At EVERY f stop the Nikkor 2.8 and 4 were optically awesome. After I bought the f4 I just stopped using the 2.8 other than rare situations where 2.8 yielded a small edge.

Sold the 2.8 for a capitalist pigdog profit and never looked back.

The f4 is an easily hand held lens, and even it is heavy by days end ... but NOTHING like the 2.8.

These are my experiences and I make no claim that they will work as well for someone else. For my type of shooting it works fine.

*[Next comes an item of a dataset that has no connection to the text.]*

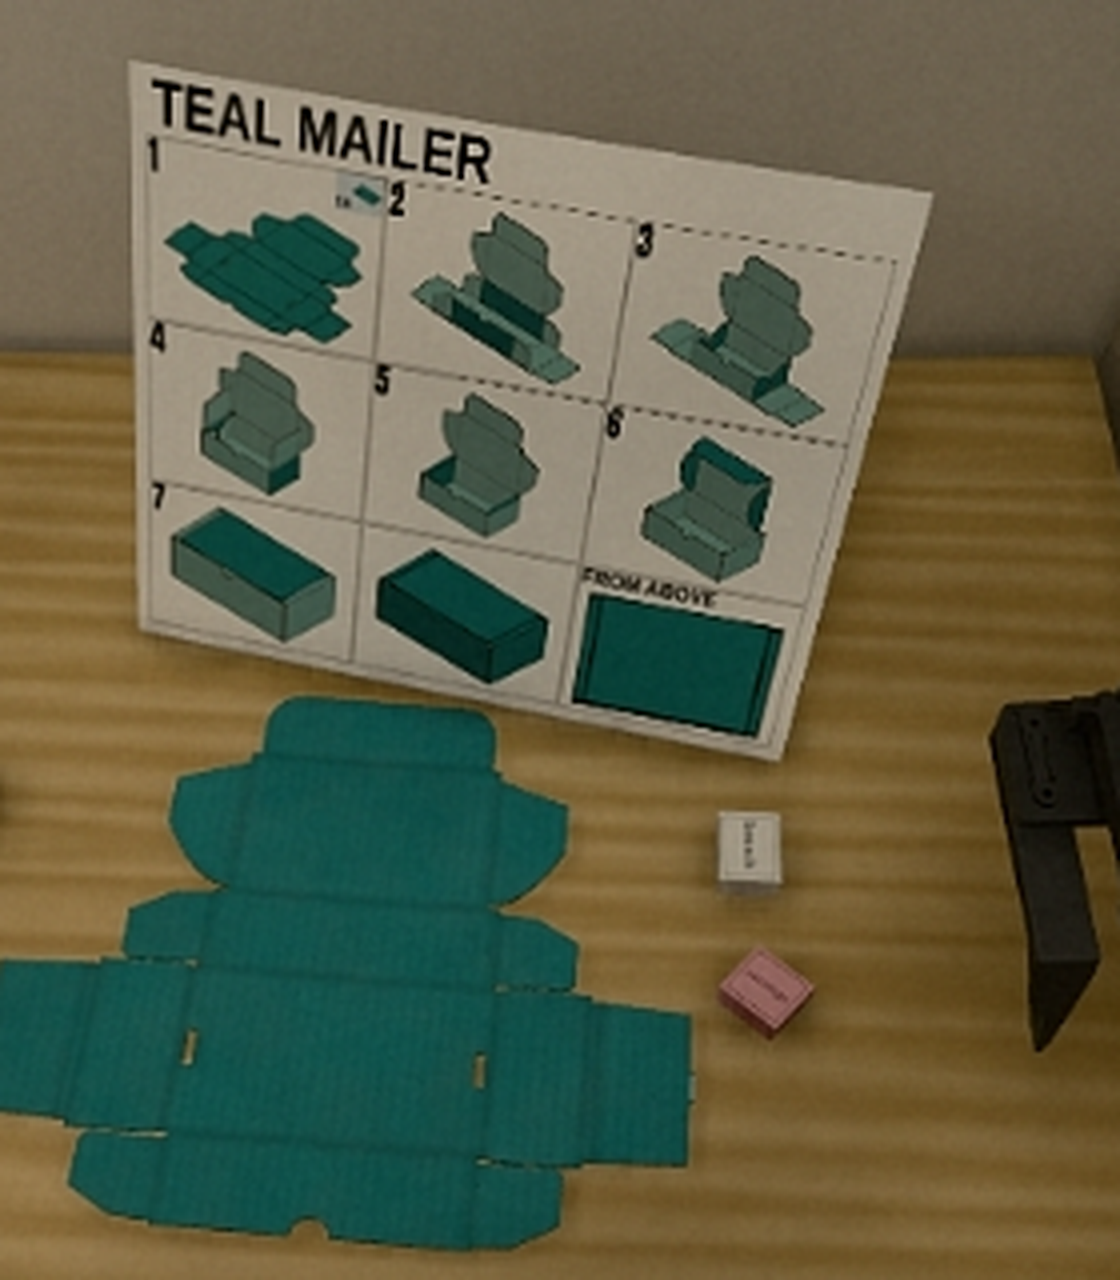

One of these days I'm going to finish out my "NOT QUITE TOTALLY AWESOME, BUT I DON'T NEED A SECOND MORTGAGE AND/OR A SHERPA TO CARRY MY CAMERA GEAR EITHER!" gear.

It consists of:

- The uber light Nikon D50, already owned.

- The now discontinued Nikon strapvest which is a wearable camera bag.

- Nikkor 50 f1.8, already owned.

- Nikkor 300 f4, already owned.

- Nikkor 70-210 f4. I have an 80-200 f2.8 I would keep, but I had one of these once and should never have let go.

- Nikkor 28-105 f3.5-f4.5, already owned.

- Bogen monopod with shoulder brace, already owned. Doubles as a nice walking stick also.

My gap is anything wide angle, but I shoot most outdoor sports, airplanes, races, things like that.